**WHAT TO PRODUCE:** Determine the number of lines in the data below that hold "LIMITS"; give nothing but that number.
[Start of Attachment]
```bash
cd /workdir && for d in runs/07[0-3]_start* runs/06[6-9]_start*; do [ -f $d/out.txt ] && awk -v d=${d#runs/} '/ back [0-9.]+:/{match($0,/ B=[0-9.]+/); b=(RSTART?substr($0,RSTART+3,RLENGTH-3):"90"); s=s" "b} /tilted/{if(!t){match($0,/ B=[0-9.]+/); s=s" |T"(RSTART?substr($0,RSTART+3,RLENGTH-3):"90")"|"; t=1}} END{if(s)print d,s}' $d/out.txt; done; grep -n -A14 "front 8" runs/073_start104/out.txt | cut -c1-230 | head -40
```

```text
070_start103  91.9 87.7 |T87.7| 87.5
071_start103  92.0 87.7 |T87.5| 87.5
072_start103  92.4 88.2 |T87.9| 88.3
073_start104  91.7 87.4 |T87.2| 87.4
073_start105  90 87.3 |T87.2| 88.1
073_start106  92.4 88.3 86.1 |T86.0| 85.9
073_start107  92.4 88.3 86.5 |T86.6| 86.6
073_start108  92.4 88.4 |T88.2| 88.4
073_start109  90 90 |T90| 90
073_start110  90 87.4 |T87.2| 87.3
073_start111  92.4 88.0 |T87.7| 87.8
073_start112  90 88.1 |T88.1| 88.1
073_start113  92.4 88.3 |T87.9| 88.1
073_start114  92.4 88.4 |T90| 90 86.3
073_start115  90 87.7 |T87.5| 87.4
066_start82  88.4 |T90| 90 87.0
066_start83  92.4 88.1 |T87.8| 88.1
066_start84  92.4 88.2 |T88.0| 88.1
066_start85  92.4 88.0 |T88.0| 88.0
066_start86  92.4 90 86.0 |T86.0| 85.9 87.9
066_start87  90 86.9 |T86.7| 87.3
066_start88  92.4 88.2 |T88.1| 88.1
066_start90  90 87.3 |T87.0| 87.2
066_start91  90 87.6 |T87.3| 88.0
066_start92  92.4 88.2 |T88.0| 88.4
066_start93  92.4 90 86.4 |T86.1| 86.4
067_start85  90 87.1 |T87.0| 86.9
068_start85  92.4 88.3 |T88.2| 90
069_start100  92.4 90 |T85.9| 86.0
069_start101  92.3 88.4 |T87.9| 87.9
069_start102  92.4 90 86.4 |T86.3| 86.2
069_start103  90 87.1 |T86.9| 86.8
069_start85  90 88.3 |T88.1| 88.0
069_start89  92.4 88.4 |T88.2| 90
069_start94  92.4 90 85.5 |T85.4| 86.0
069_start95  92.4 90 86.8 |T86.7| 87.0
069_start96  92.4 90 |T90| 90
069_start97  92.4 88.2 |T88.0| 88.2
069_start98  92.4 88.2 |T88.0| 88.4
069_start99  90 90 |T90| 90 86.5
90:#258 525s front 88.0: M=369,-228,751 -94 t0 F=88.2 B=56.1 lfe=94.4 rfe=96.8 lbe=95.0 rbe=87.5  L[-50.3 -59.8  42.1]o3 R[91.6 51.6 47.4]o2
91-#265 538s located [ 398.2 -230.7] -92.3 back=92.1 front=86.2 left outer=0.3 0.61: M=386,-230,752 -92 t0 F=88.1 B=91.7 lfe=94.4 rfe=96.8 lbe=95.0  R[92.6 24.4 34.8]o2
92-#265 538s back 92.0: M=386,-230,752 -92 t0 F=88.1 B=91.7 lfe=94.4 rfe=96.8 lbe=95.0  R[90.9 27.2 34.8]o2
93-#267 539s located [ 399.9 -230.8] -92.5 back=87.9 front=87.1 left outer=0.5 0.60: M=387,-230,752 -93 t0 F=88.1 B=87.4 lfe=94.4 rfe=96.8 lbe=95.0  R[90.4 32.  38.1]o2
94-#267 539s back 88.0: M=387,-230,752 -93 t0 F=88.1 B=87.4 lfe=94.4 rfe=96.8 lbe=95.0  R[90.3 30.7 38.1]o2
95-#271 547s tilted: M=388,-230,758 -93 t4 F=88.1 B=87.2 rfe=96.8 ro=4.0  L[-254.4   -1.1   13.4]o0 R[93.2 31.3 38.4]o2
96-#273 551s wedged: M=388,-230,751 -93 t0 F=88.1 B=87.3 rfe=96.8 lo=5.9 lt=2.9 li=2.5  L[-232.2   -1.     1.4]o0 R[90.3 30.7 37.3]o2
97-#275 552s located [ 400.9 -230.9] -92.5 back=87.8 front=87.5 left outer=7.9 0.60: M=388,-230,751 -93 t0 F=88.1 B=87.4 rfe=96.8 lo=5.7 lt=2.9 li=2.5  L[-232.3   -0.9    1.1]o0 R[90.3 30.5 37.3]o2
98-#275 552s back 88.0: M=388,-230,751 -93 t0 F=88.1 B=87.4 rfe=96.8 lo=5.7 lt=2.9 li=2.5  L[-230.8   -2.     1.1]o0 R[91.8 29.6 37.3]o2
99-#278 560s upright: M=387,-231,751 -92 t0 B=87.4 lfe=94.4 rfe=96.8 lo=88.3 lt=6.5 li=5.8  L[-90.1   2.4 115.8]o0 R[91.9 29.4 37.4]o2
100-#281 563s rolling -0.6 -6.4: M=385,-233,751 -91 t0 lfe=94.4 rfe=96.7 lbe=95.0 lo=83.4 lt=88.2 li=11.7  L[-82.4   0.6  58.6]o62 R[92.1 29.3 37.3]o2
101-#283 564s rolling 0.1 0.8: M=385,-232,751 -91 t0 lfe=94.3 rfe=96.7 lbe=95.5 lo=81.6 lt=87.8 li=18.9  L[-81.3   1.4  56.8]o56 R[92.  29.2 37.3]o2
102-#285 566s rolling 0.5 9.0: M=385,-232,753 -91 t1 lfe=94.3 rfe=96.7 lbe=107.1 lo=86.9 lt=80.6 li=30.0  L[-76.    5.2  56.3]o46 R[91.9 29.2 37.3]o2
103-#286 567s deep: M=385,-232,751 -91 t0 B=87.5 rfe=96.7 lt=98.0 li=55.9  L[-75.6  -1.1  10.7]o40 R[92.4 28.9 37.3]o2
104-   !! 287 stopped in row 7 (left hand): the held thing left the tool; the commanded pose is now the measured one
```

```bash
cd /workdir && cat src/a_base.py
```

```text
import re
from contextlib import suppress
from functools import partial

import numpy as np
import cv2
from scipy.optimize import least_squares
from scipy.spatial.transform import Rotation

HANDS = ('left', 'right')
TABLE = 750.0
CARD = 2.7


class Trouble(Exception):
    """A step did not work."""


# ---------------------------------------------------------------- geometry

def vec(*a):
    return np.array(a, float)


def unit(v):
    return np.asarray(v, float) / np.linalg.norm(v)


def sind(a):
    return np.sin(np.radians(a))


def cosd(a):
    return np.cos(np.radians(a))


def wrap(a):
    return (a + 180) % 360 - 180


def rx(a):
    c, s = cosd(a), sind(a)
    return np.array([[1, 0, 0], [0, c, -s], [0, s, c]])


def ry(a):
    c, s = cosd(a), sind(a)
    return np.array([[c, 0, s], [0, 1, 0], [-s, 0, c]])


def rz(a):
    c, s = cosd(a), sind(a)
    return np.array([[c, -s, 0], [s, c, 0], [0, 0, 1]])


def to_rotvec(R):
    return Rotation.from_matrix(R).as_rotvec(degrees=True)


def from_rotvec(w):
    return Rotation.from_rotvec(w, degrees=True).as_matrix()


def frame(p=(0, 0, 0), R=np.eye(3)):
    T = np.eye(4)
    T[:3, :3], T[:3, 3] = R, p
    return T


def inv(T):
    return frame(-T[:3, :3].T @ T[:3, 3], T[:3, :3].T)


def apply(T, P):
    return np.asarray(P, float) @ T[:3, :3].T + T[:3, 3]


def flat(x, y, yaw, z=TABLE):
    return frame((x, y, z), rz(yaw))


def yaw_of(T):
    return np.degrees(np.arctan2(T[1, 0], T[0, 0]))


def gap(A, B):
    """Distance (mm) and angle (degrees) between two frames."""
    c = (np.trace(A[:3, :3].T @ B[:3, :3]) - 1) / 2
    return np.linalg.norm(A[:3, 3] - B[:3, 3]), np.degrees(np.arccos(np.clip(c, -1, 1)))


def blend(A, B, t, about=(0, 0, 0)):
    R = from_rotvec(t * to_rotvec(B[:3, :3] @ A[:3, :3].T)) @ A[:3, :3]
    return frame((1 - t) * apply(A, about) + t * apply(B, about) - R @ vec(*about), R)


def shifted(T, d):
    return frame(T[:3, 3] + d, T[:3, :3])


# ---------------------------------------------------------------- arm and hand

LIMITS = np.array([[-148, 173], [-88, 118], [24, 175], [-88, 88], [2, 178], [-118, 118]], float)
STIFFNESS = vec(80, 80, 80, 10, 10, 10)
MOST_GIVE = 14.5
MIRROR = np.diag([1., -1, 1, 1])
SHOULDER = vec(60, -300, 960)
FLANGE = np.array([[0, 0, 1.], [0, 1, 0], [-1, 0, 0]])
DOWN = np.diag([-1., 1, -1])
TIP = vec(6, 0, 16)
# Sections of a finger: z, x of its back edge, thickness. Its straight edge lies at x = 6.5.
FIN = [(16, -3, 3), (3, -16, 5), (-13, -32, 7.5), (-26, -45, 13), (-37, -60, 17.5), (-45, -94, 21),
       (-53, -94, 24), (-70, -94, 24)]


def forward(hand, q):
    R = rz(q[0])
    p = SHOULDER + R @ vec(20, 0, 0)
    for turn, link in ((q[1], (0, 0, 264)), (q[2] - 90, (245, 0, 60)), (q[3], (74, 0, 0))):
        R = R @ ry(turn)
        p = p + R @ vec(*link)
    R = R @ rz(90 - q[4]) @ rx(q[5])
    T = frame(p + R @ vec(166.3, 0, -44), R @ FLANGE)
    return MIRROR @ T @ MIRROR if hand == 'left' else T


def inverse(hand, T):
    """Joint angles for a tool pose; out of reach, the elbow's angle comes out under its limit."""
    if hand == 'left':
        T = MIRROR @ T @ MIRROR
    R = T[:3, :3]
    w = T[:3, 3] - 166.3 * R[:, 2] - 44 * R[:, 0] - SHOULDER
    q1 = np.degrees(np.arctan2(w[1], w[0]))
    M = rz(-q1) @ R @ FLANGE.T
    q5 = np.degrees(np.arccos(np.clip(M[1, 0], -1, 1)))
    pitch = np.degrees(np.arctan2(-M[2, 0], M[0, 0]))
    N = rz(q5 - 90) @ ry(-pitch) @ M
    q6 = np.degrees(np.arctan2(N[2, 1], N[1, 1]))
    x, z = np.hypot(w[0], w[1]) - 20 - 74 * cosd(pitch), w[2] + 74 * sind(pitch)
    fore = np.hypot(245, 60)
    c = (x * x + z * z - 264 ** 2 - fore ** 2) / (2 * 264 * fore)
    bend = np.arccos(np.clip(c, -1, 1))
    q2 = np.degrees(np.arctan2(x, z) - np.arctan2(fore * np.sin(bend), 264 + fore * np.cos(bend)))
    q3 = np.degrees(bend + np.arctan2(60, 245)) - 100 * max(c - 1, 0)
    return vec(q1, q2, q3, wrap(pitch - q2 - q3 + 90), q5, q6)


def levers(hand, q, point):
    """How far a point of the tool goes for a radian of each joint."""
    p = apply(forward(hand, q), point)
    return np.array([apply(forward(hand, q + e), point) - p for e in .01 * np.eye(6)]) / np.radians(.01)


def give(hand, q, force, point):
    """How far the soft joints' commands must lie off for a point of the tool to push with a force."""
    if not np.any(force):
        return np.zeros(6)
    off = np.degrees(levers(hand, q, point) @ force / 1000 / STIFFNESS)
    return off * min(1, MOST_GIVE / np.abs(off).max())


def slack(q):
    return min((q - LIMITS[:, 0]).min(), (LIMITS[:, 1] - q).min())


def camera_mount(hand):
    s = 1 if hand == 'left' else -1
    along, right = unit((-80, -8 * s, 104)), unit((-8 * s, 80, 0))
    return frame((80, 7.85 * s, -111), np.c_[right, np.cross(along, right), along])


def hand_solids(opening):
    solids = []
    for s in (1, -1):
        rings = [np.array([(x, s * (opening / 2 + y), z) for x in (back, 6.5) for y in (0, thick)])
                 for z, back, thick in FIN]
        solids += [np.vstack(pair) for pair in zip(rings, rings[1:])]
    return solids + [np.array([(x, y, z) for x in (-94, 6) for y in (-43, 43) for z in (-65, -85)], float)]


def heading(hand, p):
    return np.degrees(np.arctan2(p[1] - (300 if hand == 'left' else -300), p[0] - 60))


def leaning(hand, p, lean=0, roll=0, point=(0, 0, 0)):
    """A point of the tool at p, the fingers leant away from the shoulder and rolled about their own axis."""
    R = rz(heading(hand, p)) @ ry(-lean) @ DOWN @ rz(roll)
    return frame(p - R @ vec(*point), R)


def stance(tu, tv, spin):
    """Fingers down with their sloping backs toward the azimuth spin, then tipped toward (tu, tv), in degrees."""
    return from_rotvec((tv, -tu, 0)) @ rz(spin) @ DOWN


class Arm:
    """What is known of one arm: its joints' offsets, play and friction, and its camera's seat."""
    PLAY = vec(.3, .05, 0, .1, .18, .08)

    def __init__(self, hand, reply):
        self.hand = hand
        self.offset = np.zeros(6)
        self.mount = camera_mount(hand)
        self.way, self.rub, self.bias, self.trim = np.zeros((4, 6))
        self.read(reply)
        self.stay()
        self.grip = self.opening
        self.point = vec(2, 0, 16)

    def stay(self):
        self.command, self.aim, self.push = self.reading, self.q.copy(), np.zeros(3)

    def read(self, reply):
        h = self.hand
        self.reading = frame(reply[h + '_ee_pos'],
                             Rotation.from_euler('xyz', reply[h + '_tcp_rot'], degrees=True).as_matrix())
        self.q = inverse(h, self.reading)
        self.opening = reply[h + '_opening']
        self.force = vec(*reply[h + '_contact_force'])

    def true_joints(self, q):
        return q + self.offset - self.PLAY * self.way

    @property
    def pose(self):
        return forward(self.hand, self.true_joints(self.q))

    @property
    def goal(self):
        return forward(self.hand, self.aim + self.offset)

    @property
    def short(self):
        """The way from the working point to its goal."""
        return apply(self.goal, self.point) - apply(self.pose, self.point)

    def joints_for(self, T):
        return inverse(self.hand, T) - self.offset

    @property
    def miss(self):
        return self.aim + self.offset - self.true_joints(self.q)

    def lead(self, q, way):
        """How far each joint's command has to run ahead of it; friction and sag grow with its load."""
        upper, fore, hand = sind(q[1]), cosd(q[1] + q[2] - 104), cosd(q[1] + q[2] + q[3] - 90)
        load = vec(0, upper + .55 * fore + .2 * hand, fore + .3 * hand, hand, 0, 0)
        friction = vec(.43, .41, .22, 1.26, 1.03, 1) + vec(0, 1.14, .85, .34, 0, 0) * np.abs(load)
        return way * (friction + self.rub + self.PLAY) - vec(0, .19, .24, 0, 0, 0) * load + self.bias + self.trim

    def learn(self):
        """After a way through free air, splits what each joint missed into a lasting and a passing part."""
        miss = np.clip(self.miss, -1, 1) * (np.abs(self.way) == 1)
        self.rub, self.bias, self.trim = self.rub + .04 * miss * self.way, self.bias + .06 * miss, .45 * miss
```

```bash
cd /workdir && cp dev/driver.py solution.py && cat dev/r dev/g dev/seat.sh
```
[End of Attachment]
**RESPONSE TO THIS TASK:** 2